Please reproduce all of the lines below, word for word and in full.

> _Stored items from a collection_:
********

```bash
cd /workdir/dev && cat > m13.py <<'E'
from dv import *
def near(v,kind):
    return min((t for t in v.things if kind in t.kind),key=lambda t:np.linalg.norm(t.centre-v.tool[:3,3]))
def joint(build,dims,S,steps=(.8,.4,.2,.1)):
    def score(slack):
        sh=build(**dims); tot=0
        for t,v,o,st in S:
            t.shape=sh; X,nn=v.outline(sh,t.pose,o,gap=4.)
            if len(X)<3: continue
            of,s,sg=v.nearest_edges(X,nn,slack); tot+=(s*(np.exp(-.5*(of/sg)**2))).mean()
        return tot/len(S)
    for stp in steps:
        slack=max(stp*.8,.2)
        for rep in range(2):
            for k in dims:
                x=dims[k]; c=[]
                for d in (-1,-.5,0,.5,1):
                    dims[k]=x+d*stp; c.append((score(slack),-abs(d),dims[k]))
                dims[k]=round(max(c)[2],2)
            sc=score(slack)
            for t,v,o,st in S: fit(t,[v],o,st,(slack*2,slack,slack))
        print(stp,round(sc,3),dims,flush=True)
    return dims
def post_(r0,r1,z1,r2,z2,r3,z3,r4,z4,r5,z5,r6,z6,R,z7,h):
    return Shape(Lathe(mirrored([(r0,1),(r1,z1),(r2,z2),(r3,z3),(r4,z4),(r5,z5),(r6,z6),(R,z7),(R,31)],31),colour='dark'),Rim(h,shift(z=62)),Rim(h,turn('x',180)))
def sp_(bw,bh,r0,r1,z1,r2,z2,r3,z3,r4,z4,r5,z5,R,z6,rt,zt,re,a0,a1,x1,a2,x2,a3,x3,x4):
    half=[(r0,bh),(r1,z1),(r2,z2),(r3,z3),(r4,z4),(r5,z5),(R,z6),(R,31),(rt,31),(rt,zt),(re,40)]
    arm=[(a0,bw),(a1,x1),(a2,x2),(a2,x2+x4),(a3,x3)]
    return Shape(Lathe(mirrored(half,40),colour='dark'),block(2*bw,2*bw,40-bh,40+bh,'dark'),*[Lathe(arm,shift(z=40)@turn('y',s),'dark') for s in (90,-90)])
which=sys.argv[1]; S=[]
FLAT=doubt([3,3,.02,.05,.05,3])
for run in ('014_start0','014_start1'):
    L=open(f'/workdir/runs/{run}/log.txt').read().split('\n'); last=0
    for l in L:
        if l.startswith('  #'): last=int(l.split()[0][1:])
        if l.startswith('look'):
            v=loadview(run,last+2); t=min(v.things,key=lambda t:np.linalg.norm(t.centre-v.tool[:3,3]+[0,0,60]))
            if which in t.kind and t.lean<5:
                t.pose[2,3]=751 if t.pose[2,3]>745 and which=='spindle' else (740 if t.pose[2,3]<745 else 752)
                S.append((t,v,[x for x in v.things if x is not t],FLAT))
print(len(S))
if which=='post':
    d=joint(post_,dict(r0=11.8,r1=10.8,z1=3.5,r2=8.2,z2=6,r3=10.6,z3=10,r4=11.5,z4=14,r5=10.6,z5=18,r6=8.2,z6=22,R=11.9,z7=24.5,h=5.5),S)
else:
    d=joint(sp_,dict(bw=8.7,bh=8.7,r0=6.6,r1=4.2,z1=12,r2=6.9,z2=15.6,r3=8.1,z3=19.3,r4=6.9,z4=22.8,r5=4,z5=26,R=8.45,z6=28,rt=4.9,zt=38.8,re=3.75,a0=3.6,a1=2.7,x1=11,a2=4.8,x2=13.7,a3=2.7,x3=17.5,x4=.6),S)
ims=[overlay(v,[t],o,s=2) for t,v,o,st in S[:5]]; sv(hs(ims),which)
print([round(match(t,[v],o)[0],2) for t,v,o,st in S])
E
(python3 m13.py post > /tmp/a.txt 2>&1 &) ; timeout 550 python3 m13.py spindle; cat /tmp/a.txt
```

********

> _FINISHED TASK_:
```bash
cd /workdir/dev && cat > m13.py <<'E'
from dv import *
def near(v,kind):
    return min((t for t in v.things if kind in t.kind),key=lambda t:np.linalg.norm(t.centre-v.tool[:3,3]))
def joint(build,dims,S,steps=(.8,.4,.2,.1)):
    def score(slack):
        sh=build(**dims); tot=0
        for t,v,o,st in S:
            t.shape=sh; X,nn=v.outline(sh,t.pose,o,gap=4.)
            if len(X)<3: continue
            of,s,sg=v.nearest_edges(X,nn,slack); tot+=(s*(np.exp(-.5*(of/sg)**2))).mean()
        return tot/len(S)
    for stp in steps:
        slack=max(stp*.8,.2)
        for rep in range(2):
            for k in dims:
                x=dims[k]; c=[]
                for d in (-1,-.5,0,.5,1):
                    dims[k]=x+d*stp; c.append((score(slack),-abs(d),dims[k]))
                dims[k]=round(max(c)[2],2)
            sc=score(slack)
            for t,v,o,st in S: fit(t,[v],o,st,(slack*2,slack,slack))
        print(stp,round(sc,3),dims,flush=True)
    return dims
def post_(r0,r1,z1,r2,z2,r3,z3,r4,z4,r5,z5,r6,z6,R,z7,h):
    return Shape(Lathe(mirrored([(r0,1),(r1,z1),(r2,z2),(r3,z3),(r4,z4),(r5,z5),(r6,z6),(R,z7),(R,31)],31),colour='dark'),Rim(h,shift(z=62)),Rim(h,turn('x',180)))
def sp_(bw,bh,r0,r1,z1,r2,z2,r3,z3,r4,z4,r5,z5,R,z6,rt,zt,re,a0,a1,x1,a2,x2,a3,x3,x4):
    half=[(r0,bh),(r1,z1),(r2,z2),(r3,z3),(r4,z4),(r5,z5),(R,z6),(R,31),(rt,31),(rt,zt),(re,40)]
    arm=[(a0,bw),(a1,x1),(a2,x2),(a2,x2+x4),(a3,x3)]
    return Shape(Lathe(mirrored(half,40),colour='dark'),block(2*bw,2*bw,40-bh,40+bh,'dark'),*[Lathe(arm,shift(z=40)@turn('y',s),'dark') for s in (90,-90)])
which=sys.argv[1]; S=[]
FLAT=doubt([3,3,.02,.05,.05,3])
for run in ('014_start0','014_start1'):
    L=open(f'/workdir/runs/{run}/log.txt').read().split('\n'); last=0
    for l in L:
        if l.startswith('  #'): last=int(l.split()[0][1:])
        if l.startswith('look'):
            v=loadview(run,last+2); t=min(v.things,key=lambda t:np.linalg.norm(t.centre-v.tool[:3,3]+[0,0,60]))
            if which in t.kind and t.lean<5:
                t.pose[2,3]=751 if t.pose[2,3]>745 and which=='spindle' else (740 if t.pose[2,3]<745 else 752)
                S.append((t,v,[x for x in v.things if x is not t],FLAT))
print(len(S))
if which=='post':
    d=joint(post_,dict(r0=11.8,r1=10.8,z1=3.5,r2=8.2,z2=6,r3=10.6,z3=10,r4=11.5,z4=14,r5=10.6,z5=18,r6=8.2,z6=22,R=11.9,z7=24.5,h=5.5),S)
else:
    d=joint(sp_,dict(bw=8.7,bh=8.7,r0=6.6,r1=4.2,z1=12,r2=6.9,z2=15.6,r3=8.1,z3=19.3,r4=6.9,z4=22.8,r5=4,z5=26,R=8.45,z6=28,rt=4.9,zt=38.8,re=3.75,a0=3.6,a1=2.7,x1=11,a2=4.8,x2=13.7,a3=2.7,x3=17.5,x4=.6),S)
ims=[overlay(v,[t],o,s=2) for t,v,o,st in S[:5]]; sv(hs(ims),which)
print([round(match(t,[v],o)[0],2) for t,v,o,st in S])
E
(python3 m13.py post > /tmp/a.txt 2>&1 &) ; timeout 550 python3 m13.py spindle; cat /tmp/a.txt
```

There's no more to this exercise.